昨年、リンドバーグが史上初の大西洋単独横断飛行に成功した記事を掲載しました。(↓)
そして今日は、その3年後に2人目の・・・と言うより、女性初の大西洋単独横断飛行に成功した
アメリア・メアリー・イアハート
Amelia Mary Earhart
をご紹介します。
イアハートは1897年、カンサス州アッチソンの裕福なドイツ系の家庭に生まれました。
医学を学ぶためコロンビア大学に入学した才媛でしたが、1年で中退。
第一次世界大戦中はカナダの米陸軍病院で看護助手として働いていたという彼女が飛行機に関わるのは、24歳の時。
たまたま友人と訪れたカナダ・トロントの博覧会で第一次世界大戦時に活躍した飛行機の展示飛行を見て、すっかり魅了されてしまったのです。
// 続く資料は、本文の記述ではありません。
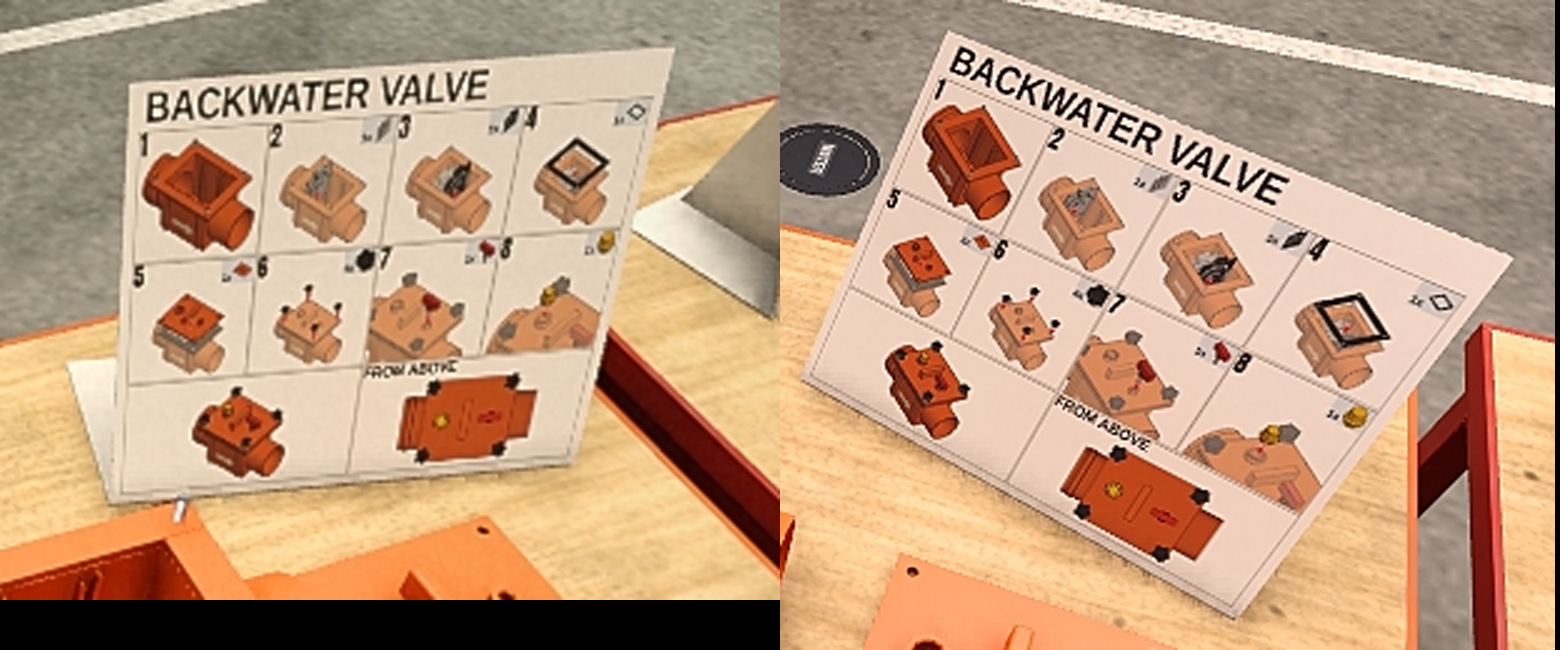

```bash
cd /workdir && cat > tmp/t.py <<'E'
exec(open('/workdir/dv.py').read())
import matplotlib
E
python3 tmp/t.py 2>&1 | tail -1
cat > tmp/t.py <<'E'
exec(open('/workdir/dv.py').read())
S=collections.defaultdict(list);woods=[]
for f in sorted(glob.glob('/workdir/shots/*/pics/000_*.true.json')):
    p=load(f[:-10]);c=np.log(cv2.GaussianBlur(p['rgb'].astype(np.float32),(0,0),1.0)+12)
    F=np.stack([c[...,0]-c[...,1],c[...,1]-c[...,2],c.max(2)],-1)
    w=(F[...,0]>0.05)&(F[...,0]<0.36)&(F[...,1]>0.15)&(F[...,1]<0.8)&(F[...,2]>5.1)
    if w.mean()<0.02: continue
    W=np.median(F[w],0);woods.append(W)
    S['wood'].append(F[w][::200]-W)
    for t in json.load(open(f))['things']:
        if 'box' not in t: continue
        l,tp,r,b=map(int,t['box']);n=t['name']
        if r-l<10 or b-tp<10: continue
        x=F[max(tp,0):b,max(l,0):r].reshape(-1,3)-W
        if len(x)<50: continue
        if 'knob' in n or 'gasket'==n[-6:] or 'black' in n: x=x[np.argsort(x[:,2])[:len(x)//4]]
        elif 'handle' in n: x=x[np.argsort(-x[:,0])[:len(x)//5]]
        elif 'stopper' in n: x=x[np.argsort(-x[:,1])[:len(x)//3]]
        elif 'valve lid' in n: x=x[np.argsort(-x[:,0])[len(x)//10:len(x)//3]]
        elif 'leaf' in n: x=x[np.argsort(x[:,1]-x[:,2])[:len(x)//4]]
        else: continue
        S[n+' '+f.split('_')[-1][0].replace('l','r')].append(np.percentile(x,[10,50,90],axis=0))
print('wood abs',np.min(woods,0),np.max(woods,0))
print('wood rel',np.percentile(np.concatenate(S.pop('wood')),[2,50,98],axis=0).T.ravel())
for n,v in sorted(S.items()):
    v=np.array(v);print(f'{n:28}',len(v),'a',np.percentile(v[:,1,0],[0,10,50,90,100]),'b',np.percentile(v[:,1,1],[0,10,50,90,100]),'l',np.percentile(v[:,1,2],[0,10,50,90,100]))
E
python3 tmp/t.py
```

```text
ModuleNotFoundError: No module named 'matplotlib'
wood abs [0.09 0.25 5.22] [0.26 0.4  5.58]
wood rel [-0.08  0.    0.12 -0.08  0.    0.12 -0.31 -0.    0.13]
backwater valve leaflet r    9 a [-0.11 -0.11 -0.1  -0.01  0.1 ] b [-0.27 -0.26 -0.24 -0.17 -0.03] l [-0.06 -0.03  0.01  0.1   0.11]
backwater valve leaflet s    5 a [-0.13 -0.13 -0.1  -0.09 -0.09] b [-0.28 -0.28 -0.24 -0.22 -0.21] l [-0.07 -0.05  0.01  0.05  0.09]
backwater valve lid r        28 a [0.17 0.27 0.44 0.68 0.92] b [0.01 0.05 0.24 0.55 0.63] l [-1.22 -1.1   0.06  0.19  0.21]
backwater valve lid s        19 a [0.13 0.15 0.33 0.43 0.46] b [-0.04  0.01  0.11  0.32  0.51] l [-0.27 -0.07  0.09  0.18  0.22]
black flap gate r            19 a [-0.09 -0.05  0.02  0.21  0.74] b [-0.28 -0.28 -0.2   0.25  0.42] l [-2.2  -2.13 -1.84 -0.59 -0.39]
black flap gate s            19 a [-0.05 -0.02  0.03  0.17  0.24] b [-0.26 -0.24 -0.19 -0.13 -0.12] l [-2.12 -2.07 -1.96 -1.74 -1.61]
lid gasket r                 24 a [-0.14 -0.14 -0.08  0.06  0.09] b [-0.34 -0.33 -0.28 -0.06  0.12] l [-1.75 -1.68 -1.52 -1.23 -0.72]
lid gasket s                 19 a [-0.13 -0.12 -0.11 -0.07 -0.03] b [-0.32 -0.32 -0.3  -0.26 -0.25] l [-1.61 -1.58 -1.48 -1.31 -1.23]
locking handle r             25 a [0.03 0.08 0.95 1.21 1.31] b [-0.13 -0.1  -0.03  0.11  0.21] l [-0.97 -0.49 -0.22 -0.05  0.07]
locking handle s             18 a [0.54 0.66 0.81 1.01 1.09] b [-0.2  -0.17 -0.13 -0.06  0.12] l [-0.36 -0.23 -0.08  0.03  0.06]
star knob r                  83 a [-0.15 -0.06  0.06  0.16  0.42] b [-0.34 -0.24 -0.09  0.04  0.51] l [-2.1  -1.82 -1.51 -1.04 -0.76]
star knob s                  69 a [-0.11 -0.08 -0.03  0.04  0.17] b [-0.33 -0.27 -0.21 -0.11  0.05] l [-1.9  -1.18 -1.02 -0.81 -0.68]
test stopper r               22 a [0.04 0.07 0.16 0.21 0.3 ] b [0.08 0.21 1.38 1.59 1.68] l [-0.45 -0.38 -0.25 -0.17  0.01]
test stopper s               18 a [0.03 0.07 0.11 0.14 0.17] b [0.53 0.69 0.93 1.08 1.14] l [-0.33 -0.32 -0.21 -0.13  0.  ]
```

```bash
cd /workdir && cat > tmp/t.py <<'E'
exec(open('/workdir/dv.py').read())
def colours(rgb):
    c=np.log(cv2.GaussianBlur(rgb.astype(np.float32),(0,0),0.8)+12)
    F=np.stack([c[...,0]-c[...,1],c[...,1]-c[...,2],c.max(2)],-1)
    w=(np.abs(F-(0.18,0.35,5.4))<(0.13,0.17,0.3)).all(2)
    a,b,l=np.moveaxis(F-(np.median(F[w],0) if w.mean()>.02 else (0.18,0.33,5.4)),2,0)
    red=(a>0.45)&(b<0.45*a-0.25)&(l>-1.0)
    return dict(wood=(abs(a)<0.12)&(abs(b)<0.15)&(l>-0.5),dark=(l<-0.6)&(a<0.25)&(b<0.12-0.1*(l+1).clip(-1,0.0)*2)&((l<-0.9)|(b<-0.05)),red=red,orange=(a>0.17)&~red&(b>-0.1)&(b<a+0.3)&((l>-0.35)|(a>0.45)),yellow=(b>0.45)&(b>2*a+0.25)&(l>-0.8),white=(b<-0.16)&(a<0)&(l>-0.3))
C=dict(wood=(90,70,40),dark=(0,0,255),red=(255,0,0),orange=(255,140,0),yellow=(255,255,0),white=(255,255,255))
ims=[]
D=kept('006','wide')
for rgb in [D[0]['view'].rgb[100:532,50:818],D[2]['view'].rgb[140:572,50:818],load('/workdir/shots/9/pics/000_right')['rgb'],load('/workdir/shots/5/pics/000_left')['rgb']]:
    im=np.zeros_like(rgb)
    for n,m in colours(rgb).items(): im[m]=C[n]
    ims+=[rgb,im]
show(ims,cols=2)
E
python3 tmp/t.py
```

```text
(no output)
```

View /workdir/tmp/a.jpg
そして彼女は操縦を習う傍ら、カメラマンやトラック運転手、電話会社で速記などをして貯金し、なんと飛行機を購入。
しかし家庭の事情で1924年には飛行機を売却し、ソーシャル・ワーカーとして働き始めましたが・・・その4年後、彼女に1本電話がかかってきました。
電話の主は、ヒルトン・ライリー大尉。
彼が最後に問いかけた 「大西洋を飛びたいと思いますか?」 という言葉に、彼女の心はときめきました。
この誘いに乗った彼女は、後に結婚することとなる出版業者ジョージ・パットナムと出会い、彼のコーディネートでパイロットのウィルマー・スタールズと副操縦士ルイス・ゴードンのチームに共同パイロットとして参加。
同年6月にフォッカーF.Ⅶ機に同乗し、大西洋横断に成功。
しかしこの時はただ同乗していたに等しく、彼女自身も
「私はただの荷物、ジャガイモの袋みたいなものョ。」
という、自虐的なコメントを残しています。
負けず嫌いの彼女が、こんなことで満足するはずもなく・・・その4年後、即ち今から86年前の今日・1932年5月20日、リンドバーグと同じ日に同じコースを飛行すべく、ニューファンドランド島のグレース湾からロッキード・ベガに単独で乗り込み離陸。
残念ながら強風と飛行機の不調のため、目的地とは違うアイルランド・ロンドンデリー近郊の農場に着陸。
しかし見事に女性初の大西洋単独横断に成功したのです。
これによりリンドバーグになぞられて〝ミス・リンディ〟と呼ばれた彼女は、いわゆる〝一発屋〟ではありませんでした。
この快挙の前後に打ち立てた記録は、
◆女性による達成高度の世界記録:14,000フィート(1922年)
◆オートジャイロで飛行した最初の女性(1931年)
◆世界で最初にオートジャイロで米国横断(1932年)
◆女性初の空軍殊勲十字章授与者(1932年)
◆女性初の東海岸から西海岸への飛行(1933年)
等々・・・。 これらの活躍で、彼女は一躍国民的ヒロインに。
しかし、そんな彼女に悲劇が訪れます。
1937年5月21日、赤道上世界一周飛行のためにロッキード・エレクトラでオークランドを離陸した彼女は、6月30日にニューギニアのラエに到着。
イアハートとロッキード・エレクトラ
2014年に、ニクマロロ島沖の海底から引き揚げられた機体の一部がロッキード・エレクトラの部品であることが判明しましたが、その一方でミリというマーシャル諸島の環礁に不時着したという目撃談が現地で長年語り継がれてもいます。
彼女のためにも、早く事実が判明すれば良いのですが・・・。